Jeff Dukes, director of the Purdue Climate Change Research Center, compiles impacts assessments responsible for mapping out our future.
“Climate change is making these events more likely and worse when they happen, and it’s hard to say ‘oh this event definitely happened because of climate change,’” Duke explained. “But what you can say is ‘that event was much more likely to happen because of climate change.’”
“Every once in a while we’ll still get a cold record broken, and we’ll still have cold days, and we’ll still get polar vortexes coming down where we get arctic air,” he added. “But the reality is that arctic air is a lot warmer than it used to be. It’s just a lot colder than what we’re used to here.”
Is there a reason for hope going forward?
Dukes is cautiously optimistic.
“There’s a range of possible futures,” he said. “It’s not like we’re definitely going down the worst case scenario track. Where we end up depends on what we do to avoid this. What’s really important about that is thinking about how we address this as a society.”
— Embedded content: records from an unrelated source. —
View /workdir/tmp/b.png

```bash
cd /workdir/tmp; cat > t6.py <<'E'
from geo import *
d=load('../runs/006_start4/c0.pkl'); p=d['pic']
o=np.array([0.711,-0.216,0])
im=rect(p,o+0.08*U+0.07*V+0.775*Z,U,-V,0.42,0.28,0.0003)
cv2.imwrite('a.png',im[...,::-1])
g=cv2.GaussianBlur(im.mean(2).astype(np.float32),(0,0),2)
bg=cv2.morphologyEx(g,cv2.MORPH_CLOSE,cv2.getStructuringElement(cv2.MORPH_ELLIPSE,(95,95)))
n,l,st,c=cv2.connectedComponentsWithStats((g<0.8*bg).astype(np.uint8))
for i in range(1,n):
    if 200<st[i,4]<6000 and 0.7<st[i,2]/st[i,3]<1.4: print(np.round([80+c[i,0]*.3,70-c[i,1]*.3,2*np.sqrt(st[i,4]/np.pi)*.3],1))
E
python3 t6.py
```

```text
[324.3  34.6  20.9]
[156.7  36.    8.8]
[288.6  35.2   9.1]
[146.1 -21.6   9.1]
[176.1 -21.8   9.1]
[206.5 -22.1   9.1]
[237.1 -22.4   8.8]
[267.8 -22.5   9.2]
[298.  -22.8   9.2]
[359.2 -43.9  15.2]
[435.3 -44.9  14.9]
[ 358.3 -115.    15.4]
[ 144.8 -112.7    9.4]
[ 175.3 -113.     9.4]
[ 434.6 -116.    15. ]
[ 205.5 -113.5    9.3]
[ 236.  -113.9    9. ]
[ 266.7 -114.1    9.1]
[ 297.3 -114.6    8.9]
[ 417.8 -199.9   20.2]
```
“(It’s) not just what we do in our own lives, but what we do as a society in a big way. In my opinion, that’s the most important thing,” Dukes said. “Because if we don’t think about it really broadly, we’re going to have trouble addressing it at the large scale it needs to be addressed at.”
That’s the key going forward: Broad, systemic change to the way we live our lives, if we want to avoid the worst possible climate outcomes.
If we, as humans, want to protect the food we eat and grow, and prevent unnecessary health impacts, we must lower our carbon emissions, and take other actions to slow down and even stop the pace our climate is warming.
What we can do today, can create a better future tomorrow.
Because it affects our daily lives, our climate matters.